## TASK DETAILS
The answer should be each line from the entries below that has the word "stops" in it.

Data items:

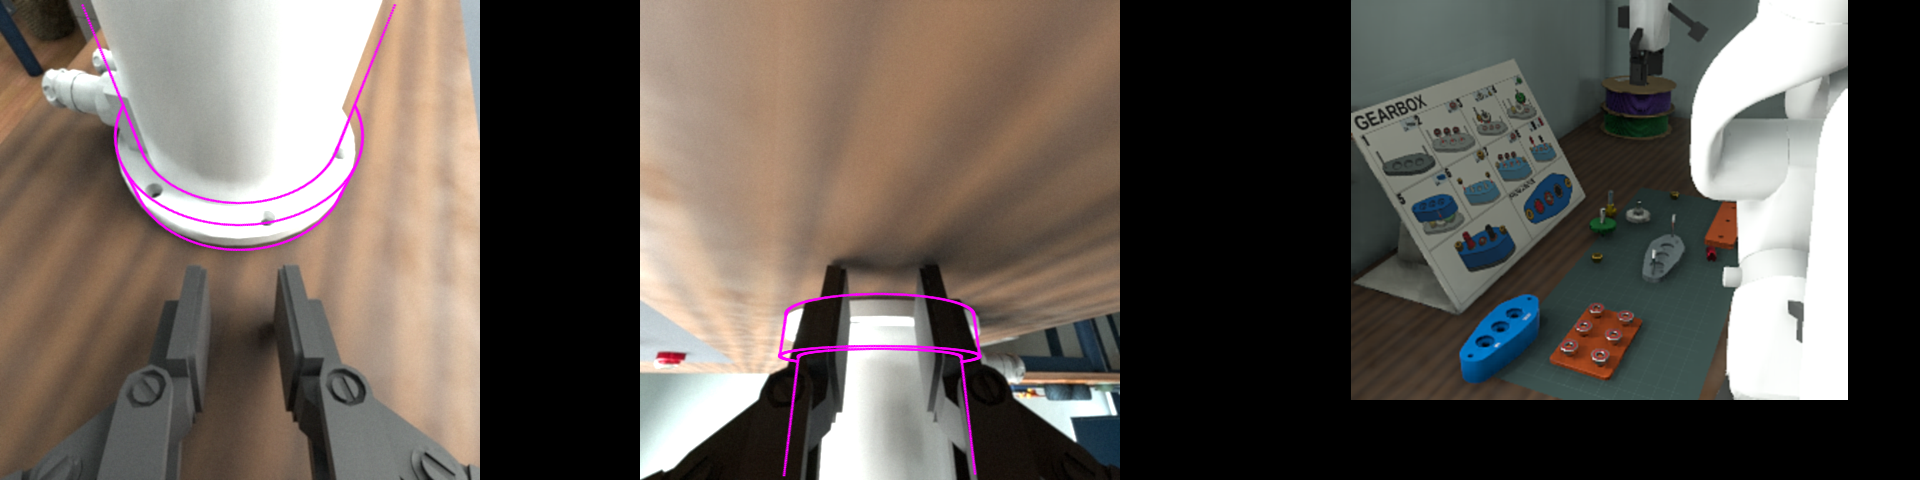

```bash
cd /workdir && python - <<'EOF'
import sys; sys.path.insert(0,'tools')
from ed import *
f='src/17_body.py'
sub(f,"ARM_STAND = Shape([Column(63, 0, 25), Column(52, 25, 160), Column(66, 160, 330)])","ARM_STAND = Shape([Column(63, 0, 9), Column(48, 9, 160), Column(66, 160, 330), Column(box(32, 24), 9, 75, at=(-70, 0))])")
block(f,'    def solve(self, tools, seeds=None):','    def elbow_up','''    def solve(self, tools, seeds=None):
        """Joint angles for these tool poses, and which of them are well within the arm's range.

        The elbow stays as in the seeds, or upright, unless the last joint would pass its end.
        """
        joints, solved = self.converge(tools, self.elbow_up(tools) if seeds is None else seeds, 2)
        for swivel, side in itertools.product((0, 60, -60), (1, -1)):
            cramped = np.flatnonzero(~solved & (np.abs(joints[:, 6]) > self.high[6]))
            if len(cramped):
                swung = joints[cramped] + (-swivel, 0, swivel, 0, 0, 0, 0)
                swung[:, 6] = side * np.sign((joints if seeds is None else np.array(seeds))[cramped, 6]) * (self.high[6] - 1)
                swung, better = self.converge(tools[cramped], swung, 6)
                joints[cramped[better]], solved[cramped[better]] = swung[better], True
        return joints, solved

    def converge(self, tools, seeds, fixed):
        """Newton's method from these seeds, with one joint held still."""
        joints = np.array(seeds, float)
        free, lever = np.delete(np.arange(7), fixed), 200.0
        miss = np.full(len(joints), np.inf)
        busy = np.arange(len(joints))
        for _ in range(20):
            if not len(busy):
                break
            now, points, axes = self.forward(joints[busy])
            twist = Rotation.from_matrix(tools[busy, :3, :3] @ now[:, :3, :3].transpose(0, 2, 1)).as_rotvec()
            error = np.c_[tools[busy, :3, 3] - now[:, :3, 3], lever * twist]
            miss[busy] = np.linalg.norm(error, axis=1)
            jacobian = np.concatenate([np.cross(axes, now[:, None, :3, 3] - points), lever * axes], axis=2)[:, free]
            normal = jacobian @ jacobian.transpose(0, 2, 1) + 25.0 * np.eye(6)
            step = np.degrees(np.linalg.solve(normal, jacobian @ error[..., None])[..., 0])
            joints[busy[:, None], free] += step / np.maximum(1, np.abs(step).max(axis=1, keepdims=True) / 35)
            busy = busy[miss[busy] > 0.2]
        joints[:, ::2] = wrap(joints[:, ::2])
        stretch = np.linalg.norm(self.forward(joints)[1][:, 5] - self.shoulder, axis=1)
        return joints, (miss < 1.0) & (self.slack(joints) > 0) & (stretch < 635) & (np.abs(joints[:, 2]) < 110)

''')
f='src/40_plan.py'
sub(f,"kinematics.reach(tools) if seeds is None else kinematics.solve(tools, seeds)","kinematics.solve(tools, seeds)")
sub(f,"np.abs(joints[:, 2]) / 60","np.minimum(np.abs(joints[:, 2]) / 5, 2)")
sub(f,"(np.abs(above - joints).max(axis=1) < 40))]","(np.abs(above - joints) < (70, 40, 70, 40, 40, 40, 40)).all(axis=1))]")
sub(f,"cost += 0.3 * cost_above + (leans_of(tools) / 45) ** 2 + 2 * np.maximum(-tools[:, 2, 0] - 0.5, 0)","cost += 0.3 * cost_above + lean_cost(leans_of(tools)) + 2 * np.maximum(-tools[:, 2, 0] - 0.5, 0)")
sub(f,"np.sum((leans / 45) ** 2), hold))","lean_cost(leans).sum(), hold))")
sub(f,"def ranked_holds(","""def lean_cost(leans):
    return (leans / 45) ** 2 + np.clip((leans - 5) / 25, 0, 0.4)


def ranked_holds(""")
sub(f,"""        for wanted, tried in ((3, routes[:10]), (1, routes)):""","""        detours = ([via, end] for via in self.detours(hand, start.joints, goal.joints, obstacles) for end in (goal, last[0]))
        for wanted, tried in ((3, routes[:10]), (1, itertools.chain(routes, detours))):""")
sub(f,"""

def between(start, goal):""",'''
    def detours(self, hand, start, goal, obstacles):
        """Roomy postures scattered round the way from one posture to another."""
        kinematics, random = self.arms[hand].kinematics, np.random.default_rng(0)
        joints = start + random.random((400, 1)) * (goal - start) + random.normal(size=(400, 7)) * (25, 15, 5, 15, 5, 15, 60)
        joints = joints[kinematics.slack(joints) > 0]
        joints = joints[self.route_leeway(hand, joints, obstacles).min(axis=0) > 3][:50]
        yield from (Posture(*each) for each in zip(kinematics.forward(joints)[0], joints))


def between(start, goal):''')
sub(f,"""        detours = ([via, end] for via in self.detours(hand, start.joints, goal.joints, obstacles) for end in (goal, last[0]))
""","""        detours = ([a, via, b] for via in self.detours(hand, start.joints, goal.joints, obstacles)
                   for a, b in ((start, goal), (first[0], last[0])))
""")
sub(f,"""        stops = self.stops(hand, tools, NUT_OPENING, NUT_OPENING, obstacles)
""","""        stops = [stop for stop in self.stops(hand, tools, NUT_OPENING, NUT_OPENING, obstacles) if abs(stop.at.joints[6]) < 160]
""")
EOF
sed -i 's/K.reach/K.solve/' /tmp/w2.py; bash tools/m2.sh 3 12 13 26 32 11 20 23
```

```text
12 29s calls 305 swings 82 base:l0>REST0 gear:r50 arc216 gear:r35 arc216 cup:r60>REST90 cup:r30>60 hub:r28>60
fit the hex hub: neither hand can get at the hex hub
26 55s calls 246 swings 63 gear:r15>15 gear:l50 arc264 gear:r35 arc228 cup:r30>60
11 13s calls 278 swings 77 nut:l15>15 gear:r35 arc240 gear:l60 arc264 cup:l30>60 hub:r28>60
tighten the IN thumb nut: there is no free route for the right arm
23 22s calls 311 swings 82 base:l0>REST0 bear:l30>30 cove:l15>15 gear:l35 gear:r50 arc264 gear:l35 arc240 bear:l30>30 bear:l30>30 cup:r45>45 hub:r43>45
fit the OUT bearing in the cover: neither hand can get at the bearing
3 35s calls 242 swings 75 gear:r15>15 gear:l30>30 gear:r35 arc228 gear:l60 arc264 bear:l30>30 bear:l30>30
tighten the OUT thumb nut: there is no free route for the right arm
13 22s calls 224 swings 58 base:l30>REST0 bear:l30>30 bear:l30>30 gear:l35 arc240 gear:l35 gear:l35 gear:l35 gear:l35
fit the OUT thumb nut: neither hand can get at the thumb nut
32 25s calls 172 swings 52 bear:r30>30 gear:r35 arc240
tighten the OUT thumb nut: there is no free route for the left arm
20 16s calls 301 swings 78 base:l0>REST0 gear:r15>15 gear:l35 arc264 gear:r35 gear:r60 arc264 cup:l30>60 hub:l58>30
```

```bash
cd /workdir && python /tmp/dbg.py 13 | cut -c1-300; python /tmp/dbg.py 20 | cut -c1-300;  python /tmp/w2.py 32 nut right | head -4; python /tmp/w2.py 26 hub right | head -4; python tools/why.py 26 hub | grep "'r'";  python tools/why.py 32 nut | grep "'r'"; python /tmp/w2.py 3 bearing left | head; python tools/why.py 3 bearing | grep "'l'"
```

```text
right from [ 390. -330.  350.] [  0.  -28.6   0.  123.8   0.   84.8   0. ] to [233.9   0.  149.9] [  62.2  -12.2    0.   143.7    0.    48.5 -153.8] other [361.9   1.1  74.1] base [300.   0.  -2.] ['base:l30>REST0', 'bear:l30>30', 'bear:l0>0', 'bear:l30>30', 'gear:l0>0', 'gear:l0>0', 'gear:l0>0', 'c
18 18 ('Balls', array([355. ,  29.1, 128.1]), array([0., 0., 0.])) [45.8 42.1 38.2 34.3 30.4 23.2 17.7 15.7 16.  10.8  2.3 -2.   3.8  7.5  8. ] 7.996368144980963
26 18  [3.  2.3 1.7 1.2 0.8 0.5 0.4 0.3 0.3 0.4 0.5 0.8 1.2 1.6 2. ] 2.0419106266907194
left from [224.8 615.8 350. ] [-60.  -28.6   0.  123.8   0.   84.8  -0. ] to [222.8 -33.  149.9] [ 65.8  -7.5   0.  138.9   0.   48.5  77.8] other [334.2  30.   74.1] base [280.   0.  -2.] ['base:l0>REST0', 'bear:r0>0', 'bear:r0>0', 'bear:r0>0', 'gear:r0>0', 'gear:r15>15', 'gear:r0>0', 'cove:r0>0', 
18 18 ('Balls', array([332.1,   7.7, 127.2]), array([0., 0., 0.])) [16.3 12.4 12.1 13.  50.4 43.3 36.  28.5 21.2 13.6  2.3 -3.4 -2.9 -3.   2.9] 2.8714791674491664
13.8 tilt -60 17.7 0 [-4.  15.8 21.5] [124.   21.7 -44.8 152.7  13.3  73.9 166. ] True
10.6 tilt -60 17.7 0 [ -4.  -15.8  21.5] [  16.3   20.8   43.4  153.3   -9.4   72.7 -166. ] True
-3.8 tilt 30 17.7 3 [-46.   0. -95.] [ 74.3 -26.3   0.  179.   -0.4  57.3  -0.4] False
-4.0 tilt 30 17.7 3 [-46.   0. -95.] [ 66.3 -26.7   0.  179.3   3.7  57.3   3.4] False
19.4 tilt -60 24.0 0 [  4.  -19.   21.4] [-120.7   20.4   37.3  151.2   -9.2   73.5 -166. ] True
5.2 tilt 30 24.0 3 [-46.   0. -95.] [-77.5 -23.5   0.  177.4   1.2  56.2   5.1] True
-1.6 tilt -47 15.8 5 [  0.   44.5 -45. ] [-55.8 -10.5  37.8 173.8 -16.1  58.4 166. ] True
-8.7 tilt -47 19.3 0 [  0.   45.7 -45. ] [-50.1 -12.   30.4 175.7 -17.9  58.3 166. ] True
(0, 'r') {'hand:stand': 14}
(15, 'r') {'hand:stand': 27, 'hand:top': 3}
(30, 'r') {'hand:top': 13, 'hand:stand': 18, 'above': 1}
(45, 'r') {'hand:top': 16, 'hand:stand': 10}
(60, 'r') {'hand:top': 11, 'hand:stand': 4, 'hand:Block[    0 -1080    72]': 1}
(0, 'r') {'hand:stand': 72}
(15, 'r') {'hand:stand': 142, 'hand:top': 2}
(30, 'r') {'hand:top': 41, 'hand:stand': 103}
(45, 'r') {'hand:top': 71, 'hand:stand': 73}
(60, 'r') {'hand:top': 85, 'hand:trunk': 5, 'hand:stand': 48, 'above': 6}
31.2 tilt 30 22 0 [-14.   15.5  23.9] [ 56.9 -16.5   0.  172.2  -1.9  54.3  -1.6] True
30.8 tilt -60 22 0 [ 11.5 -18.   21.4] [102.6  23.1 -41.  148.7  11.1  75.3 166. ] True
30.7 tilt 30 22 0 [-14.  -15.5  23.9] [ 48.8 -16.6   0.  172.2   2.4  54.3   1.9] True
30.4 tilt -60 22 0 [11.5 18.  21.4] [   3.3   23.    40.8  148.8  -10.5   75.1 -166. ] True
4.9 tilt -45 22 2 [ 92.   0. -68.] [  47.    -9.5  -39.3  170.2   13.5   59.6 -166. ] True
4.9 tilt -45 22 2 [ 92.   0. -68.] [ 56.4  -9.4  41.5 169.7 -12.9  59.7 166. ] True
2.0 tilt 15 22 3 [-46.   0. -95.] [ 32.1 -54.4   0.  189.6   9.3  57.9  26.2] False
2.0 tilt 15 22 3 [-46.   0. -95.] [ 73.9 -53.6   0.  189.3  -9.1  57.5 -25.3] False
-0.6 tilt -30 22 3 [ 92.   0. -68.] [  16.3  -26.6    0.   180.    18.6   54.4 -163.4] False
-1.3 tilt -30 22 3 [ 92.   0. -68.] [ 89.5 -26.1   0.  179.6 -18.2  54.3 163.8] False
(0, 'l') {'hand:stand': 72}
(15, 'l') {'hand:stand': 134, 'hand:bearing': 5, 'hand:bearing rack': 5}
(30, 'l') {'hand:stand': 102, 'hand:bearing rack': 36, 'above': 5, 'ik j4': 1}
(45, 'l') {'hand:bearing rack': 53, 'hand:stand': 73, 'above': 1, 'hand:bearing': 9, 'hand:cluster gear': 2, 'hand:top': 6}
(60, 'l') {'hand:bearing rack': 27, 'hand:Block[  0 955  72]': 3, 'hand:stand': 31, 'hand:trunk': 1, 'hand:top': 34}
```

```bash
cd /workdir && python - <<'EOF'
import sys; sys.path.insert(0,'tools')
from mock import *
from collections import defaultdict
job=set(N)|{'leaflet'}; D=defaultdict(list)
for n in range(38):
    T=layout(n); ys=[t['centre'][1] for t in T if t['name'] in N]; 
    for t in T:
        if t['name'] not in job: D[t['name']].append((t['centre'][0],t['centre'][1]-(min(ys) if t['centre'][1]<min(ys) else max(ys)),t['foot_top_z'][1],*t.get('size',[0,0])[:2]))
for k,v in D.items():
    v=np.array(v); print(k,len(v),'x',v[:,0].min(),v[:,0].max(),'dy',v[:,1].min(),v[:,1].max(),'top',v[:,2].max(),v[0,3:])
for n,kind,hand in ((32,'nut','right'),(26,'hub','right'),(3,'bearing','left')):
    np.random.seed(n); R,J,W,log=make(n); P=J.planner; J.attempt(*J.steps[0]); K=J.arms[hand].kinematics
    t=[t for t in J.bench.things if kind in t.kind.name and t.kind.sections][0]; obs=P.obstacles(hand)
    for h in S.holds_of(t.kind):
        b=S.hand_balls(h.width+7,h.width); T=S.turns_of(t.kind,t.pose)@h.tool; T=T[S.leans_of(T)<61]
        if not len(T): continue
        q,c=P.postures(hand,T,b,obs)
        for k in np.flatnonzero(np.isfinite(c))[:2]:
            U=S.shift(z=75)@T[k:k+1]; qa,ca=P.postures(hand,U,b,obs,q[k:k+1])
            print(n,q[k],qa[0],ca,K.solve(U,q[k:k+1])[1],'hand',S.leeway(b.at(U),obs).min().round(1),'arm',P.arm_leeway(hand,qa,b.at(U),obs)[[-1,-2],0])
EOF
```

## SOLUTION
sub(f,"""        stops = self.stops(hand, tools, NUT_OPENING, NUT_OPENING, obstacles)
""","""        stops = [stop for stop in self.stops(hand, tools, NUT_OPENING, NUT_OPENING, obstacles) if abs(stop.at.joints[6]) < 160]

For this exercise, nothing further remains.